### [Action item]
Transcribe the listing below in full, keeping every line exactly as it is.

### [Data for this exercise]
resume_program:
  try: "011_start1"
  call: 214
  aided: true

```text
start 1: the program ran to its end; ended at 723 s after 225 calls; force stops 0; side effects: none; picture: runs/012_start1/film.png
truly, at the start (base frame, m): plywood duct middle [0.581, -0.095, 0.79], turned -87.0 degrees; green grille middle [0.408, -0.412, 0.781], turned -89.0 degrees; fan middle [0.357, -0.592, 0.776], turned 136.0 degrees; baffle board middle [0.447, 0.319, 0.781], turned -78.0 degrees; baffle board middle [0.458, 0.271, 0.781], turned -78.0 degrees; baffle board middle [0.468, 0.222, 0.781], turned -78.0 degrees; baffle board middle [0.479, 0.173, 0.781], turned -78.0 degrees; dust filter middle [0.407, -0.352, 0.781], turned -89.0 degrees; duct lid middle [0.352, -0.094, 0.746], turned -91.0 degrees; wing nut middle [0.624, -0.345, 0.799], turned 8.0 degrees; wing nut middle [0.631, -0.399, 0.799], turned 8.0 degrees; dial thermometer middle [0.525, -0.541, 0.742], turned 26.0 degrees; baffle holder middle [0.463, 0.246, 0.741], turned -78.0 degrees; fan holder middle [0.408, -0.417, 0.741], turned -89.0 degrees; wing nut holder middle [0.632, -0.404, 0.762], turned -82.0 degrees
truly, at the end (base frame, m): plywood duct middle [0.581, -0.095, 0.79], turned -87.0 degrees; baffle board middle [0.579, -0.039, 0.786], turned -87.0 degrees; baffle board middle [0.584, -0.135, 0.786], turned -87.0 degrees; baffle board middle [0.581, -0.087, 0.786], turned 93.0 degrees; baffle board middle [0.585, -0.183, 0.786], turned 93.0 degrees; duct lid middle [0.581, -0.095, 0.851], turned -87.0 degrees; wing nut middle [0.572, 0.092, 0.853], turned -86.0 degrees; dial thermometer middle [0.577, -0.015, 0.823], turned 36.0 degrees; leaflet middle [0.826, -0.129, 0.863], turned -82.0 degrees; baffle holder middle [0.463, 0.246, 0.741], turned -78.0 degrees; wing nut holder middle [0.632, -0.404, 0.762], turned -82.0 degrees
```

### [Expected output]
resume_program:
  try: "011_start1"
  call: 214
  aided: true

```text
start 1: the program ran to its end; ended at 723 s after 225 calls; force stops 0; side effects: none; picture: runs/012_start1/film.png
truly, at the start (base frame, m): plywood duct middle [0.581, -0.095, 0.79], turned -87.0 degrees; green grille middle [0.408, -0.412, 0.781], turned -89.0 degrees; fan middle [0.357, -0.592, 0.776], turned 136.0 degrees; baffle board middle [0.447, 0.319, 0.781], turned -78.0 degrees; baffle board middle [0.458, 0.271, 0.781], turned -78.0 degrees; baffle board middle [0.468, 0.222, 0.781], turned -78.0 degrees; baffle board middle [0.479, 0.173, 0.781], turned -78.0 degrees; dust filter middle [0.407, -0.352, 0.781], turned -89.0 degrees; duct lid middle [0.352, -0.094, 0.746], turned -91.0 degrees; wing nut middle [0.624, -0.345, 0.799], turned 8.0 degrees; wing nut middle [0.631, -0.399, 0.799], turned 8.0 degrees; dial thermometer middle [0.525, -0.541, 0.742], turned 26.0 degrees; baffle holder middle [0.463, 0.246, 0.741], turned -78.0 degrees; fan holder middle [0.408, -0.417, 0.741], turned -89.0 degrees; wing nut holder middle [0.632, -0.404, 0.762], turned -82.0 degrees
truly, at the end (base frame, m): plywood duct middle [0.581, -0.095, 0.79], turned -87.0 degrees; baffle board middle [0.579, -0.039, 0.786], turned -87.0 degrees; baffle board middle [0.584, -0.135, 0.786], turned -87.0 degrees; baffle board middle [0.581, -0.087, 0.786], turned 93.0 degrees; baffle board middle [0.585, -0.183, 0.786], turned 93.0 degrees; duct lid middle [0.581, -0.095, 0.851], turned -87.0 degrees; wing nut middle [0.572, 0.092, 0.853], turned -86.0 degrees; dial thermometer middle [0.577, -0.015, 0.823], turned 36.0 degrees; leaflet middle [0.826, -0.129, 0.863], turned -82.0 degrees; baffle holder middle [0.463, 0.246, 0.741], turned -78.0 degrees; wing nut holder middle [0.632, -0.404, 0.762], turned -82.0 degrees
```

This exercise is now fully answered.